Notez qu’en Belgique, le convertisseur DC-DC pour pouvoir charger sur une borne en 400 V est facturé 806 € (tvac) mais cette option ne présente qu'un intérêt très relatif chez nous. Il sera par contre utile si vous partez régulièrement ) l'étranger.
Consommation : une différence entre théorie et réalité Mercedes GLC "EQ Technology" (2026)
Notre essai réalisé dans les environs de Faro au Portugal, sur des routes de montagne et de grands axes principalement, s’est soldé par une consommation moyenne de 23,5 kWh/100 km, avec trois adultes à bord et sans toujours lambiner. De quoi envisager un rayon d’action réel de près de 400 km. Avec une conduite plus raisonnable, s’approcher des 20 kWh/100 km ou 470 km d’autonomie ne devrait pas poser de problème.

Mais viser les 715 km WLTP annoncés semble plutôt utopique, même en utilisant judicieusement la possibilité de passer d’une roue libre impressionnante à une conduite « one pedal » très bien calibrée. Surtout si vous optez pour le Pack AMG avec son aéro dégradée, ses jantes majorées et que vous y ajoutez les marchepieds très stylés.

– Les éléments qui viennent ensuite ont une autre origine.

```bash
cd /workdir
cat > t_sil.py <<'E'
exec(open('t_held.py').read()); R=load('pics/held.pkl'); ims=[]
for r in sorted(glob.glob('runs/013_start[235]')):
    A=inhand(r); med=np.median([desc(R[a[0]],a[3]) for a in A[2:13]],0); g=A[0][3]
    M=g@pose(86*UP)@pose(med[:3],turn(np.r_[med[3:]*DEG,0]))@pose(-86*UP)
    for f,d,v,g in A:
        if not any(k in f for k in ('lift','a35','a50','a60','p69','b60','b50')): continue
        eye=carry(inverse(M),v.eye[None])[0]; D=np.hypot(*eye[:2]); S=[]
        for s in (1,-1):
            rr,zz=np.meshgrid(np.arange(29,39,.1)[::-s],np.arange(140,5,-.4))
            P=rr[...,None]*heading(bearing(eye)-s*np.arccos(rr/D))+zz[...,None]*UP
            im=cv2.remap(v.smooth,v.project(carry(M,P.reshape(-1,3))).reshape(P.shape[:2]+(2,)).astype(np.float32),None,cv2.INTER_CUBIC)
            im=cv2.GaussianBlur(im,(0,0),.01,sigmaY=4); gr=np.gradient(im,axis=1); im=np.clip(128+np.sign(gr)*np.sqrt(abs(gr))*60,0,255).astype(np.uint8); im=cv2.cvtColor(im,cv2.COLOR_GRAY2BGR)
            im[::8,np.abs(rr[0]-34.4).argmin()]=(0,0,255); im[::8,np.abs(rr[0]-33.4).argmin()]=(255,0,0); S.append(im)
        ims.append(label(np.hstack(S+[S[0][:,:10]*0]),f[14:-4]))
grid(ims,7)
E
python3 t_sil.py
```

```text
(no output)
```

Des tarifs salés Mercedes GLC "EQ Technology" (2026)
Si ces options alourdissent la note à borne, elles feront surtout grimper un tarif de base déjà salé. Comptez un minimum de 72.479 € et les 100.000 € seront vite atteints.
Conclusion Mercedes GLC "EQ Technology" (2026)
Avec le GLC électrique, Mercedes nous propose un SUV familial à la personnalité esthétique et dynamique affirmée. Surtout, ce nouveau GLC transpire l’ADN de la marque avec un confort de très haut niveau en toutes circonstances et une technologie qui se voit autant qu’elle se ressent.
Mais cette prise en main ne nous a pas convaincu sur tous les plans. Consommation et dynamisme nécessiteront un essai plus approfondi pour établir un juste jugement.
La concurrence Mercedes GLC "EQ Technology" (2026)
Conformément à la tradition, le Mercedes GLC électrique trouvera ses principaux concurrents chez Audi (avec le Q6 e-Tron) et BMW (avec la Neue Klasse iX3), bien que le nouveau Volvo EX60 promette également d'être un client difficile.